Hindari Evaluasi, Pentingnya Memahami

 
Hindari Evaluasi, Pentingnya Memahami

Dua minggu yang lalu, di kelas Komunikasi Penyiaran Dakwah, saya mendampingi mahasiswa berdiskusi tentang Dakwah melalui media film. Seperti biasa diskusi kelas dimulai dengan presentasi dan diskusi antar mahasiswa.

Sesi diskusi berlangsung dengan seru hingga perdebatan soal halal haram dalam Lakonan film. Bermain peran antara pelakon film yang bukan muhrim dan sebagainya. Perdebatan tersebut nyaris menjauhkan mereka dengan substansi film sebagai media berdakwah. Karena itu terpaksa saya jeda dengan beberapa pertanyaan substantif kepada mahasiswa.

Apakah kalian bisa jelaskan terlebih mengenai unsur-unsur komunikasi dalam film? Apa saja karakteristik pesan komunikasi dalam film? Apa saja fungsi film yang bisa dimanfaatkan untuk kepentingan dakwah Islam? Dan bagaimana mesti mengemas (membuat formulasi) dakwah Islam melalui film?

Tiba-tiba semua mahasiswa terdiam. Tak satupun yang berani berkomentar. Termasuk mereka yang tadi berdebat sengit seakan-akan sangat menguasai persoalan yang didiskusikan.

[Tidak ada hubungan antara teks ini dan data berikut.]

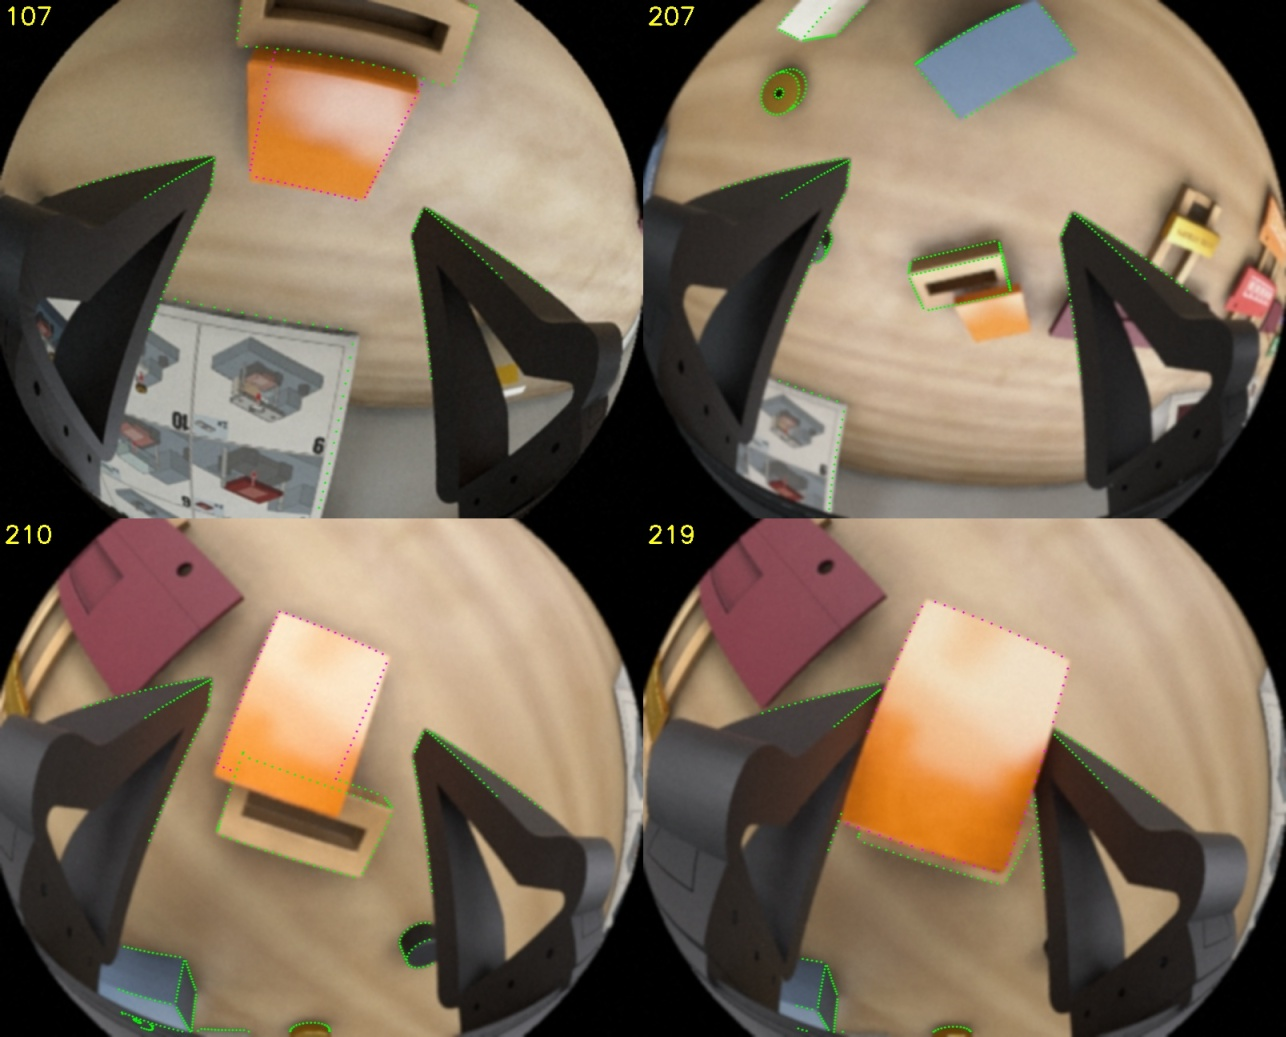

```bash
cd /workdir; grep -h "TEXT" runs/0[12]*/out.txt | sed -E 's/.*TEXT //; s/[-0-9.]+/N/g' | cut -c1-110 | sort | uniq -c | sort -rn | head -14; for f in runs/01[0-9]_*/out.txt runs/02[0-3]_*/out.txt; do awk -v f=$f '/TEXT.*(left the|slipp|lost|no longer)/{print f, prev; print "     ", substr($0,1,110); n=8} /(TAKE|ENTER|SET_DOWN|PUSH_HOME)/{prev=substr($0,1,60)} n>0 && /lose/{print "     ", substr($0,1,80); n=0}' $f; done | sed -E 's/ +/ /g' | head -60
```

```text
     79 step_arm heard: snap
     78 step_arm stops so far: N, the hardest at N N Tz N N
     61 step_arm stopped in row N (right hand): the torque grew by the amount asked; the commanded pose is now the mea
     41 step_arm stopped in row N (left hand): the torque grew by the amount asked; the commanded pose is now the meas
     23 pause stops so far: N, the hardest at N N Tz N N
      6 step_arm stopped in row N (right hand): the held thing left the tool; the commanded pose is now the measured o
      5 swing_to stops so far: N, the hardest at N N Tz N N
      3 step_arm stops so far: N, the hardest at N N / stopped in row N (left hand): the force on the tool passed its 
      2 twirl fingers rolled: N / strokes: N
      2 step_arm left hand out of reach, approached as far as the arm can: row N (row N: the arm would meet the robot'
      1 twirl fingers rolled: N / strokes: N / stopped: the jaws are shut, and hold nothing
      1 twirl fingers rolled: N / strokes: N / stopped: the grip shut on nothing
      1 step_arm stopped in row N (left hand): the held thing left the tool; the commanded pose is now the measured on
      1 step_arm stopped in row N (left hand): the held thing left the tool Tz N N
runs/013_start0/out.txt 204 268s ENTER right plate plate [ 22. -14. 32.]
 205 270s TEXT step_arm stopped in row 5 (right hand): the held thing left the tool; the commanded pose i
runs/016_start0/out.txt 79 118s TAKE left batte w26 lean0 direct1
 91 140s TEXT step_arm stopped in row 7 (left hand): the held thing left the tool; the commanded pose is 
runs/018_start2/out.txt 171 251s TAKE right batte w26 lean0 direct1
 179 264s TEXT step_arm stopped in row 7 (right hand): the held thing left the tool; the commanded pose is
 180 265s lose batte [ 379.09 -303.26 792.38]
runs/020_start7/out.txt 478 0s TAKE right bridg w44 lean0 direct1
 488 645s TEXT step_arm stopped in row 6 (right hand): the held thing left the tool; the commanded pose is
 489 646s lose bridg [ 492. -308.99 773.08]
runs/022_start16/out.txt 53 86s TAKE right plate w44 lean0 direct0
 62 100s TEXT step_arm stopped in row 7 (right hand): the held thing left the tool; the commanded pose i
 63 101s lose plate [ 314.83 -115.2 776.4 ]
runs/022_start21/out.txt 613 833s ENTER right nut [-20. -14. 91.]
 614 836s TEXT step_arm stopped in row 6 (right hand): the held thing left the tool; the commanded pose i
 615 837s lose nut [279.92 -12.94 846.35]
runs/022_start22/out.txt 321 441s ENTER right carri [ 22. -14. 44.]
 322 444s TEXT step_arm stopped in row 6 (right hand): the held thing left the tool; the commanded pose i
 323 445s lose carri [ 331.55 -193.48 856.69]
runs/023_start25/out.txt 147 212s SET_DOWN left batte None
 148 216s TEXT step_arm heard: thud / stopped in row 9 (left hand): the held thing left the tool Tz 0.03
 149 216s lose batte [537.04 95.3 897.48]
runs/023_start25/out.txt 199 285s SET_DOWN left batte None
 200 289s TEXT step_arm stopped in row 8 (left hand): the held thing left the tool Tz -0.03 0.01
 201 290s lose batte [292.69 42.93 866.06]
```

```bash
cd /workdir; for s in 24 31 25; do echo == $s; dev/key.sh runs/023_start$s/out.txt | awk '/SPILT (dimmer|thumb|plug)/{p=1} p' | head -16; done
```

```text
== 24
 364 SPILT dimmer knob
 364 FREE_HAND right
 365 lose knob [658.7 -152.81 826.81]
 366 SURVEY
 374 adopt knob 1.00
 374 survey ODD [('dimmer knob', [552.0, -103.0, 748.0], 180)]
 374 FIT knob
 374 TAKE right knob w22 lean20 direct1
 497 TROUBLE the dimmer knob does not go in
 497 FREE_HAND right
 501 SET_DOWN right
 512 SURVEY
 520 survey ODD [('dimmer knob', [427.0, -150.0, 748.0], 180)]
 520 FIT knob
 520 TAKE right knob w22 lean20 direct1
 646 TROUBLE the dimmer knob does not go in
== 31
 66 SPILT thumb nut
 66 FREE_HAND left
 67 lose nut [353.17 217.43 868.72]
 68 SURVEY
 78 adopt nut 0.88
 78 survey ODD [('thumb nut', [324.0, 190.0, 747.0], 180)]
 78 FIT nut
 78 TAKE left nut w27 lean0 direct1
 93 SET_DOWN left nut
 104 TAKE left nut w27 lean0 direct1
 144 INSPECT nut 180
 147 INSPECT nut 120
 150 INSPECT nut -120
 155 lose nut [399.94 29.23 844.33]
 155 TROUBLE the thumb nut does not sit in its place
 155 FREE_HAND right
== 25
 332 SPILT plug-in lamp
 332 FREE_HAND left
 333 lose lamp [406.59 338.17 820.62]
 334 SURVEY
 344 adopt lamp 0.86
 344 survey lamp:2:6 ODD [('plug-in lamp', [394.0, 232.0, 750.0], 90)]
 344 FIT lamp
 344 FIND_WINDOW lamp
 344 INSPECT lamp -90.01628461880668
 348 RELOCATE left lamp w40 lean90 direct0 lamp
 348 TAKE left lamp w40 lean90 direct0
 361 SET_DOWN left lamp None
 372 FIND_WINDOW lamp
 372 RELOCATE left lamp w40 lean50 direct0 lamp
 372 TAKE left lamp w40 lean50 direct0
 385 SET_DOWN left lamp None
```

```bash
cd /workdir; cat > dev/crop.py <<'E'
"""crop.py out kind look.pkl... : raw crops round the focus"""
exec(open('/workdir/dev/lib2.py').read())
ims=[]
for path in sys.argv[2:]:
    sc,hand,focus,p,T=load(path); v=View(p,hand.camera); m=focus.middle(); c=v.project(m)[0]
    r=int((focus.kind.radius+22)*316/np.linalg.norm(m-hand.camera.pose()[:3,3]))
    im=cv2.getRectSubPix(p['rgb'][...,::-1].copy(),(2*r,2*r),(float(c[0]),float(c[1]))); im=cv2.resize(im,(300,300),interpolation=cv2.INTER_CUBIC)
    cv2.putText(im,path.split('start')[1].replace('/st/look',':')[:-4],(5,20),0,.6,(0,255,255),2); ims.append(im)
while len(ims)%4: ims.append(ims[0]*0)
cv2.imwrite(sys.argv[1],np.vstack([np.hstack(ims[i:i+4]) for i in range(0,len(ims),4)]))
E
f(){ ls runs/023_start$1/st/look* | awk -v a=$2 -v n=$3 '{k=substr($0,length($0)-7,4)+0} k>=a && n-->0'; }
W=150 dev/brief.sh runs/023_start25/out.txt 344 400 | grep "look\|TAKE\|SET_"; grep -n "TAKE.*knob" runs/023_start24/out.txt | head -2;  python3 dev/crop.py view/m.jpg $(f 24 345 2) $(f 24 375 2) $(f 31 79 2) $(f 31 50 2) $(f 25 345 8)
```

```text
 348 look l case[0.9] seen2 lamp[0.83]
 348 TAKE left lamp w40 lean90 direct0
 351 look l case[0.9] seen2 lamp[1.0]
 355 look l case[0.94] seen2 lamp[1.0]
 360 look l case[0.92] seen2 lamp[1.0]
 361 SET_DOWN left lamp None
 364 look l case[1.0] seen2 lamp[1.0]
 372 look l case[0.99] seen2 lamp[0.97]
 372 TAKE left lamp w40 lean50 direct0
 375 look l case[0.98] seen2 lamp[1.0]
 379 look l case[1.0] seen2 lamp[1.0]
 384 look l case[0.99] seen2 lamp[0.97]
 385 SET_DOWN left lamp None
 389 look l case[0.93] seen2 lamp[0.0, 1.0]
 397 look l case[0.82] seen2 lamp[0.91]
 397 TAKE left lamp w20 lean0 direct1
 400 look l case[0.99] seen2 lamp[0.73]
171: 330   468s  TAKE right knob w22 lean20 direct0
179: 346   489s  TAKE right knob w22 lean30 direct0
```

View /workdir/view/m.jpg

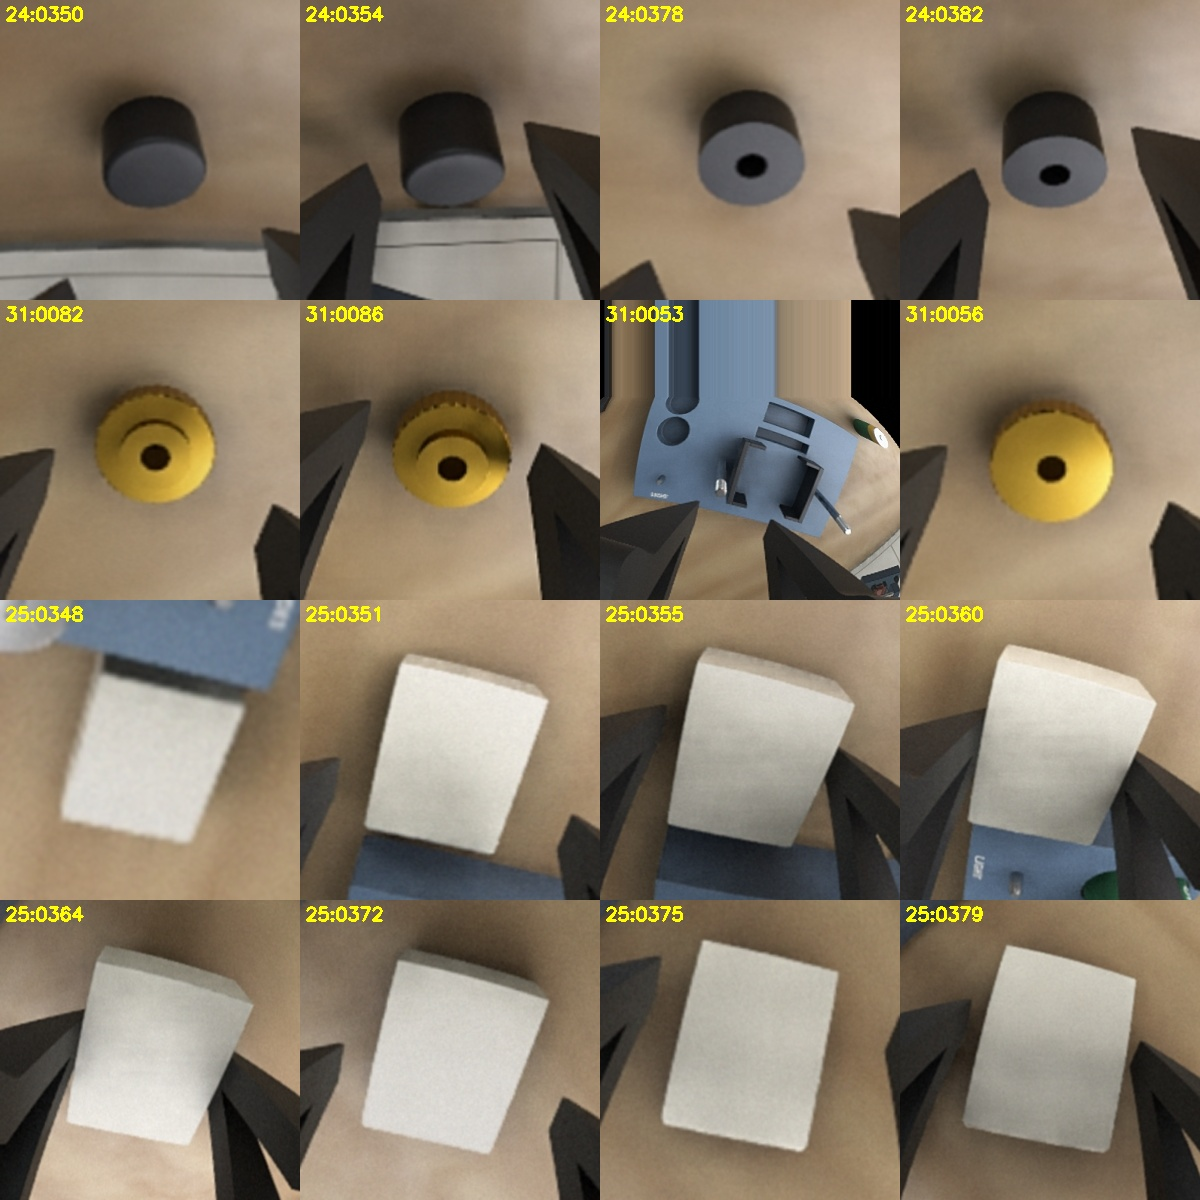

Kenapa anda semua terdiam? Mengapa tidak ada yang bisa menjawab beberapa pertanyaan substantif dan mendasar tentang film? 
Jika ini maknanya kalian belum memahami hakikat film sebagai media yang potensial untuk menyampaikan komunikasi (dakwah) Islam, bagaimana mungkin kalian bisa sampai pada perdebatan halal-haram, salah-benar film dan sebagainya. Mengapa kalian bisa menilai sesuatu yang sebenar belum kalian pahami?

Semua mereka terdiam, seperti nya sadar kalau pendekatan diskusi yang dilakukan adalah keliru. Mereka sudah terjebak pada sikap evaluatif dan mengabaikan arti penting pemahaman terhadap substansi persoalan.

Apa yang terjadi di kelas ini sebenarnya banyak kita temui dalam keseharian kita. Banyak dari kita yang begitu mudah untuk menyalahkan atau menganggap tidak baik sesuatu, padahal kita belum benar-benar memahami perkara itu. Seringkali kita terlalu mengedepankan jalan pintas yang namanya evaluatif (menilai salah-benar, baik-buruk, dsb). Sementara upaya mempelajari, memahami dan mengenali lebih baik seringkali kita abaikan. Akibatnya komunikasi kita hanya akan memunculkan pertentangan bahkan pertengkaran. Tidak ada orang yang mau dipersalahkan begitu saja karena berbeda, apalagi menyangkut perkara yang prinsip seperti keyakinan & agama. Bukankah setiap perbedaan selalu ada dasar & alasan masing-masing? 

Terkait nilai benar salah, tidak ada yang tunggal selain kebenaran Allah. Semua kebenaran manusia (yang berbeda) adalah subjektif & relatif. Kebenaran mutlak hanya milik Allah. Karenanya biarkan perbedaan itu sebagai kekayaan khasanah perspektif. Hindari kebiasaan melihat perbedaan harus dengan pendekatan evaluatif. Sebaliknya, pendekatan pemahaman itu jauh lebih penting dikedepankan. Dengan memahami, setiap kita akan mengerti baik buruk sesuatu tanpa harus ditunjuk alias caci maki. Dengan memahami, setiap kita akan bisa menentukan benar salahnya sesuatu dengan tampa harus disalahkan.

Bukankah dengan pendekatan komunikasi "memahami" justru kita akan merasakan kenikmatan atas keragaman dan perbedaan nilai dan kehidupan ini. Sebaliknya, justru sikap evaluatif  yang terlalu mudah menilai plus minus itulah yang membawa kita mudah terjebak dalam konflik, pertengkaran, permusuhan bahkan anti terhadap perbedaan. 

Mari kita rawat perbedaan dengan pemahaman dan persahabatan. Hindari evaluatif, dan pentingnya memahami.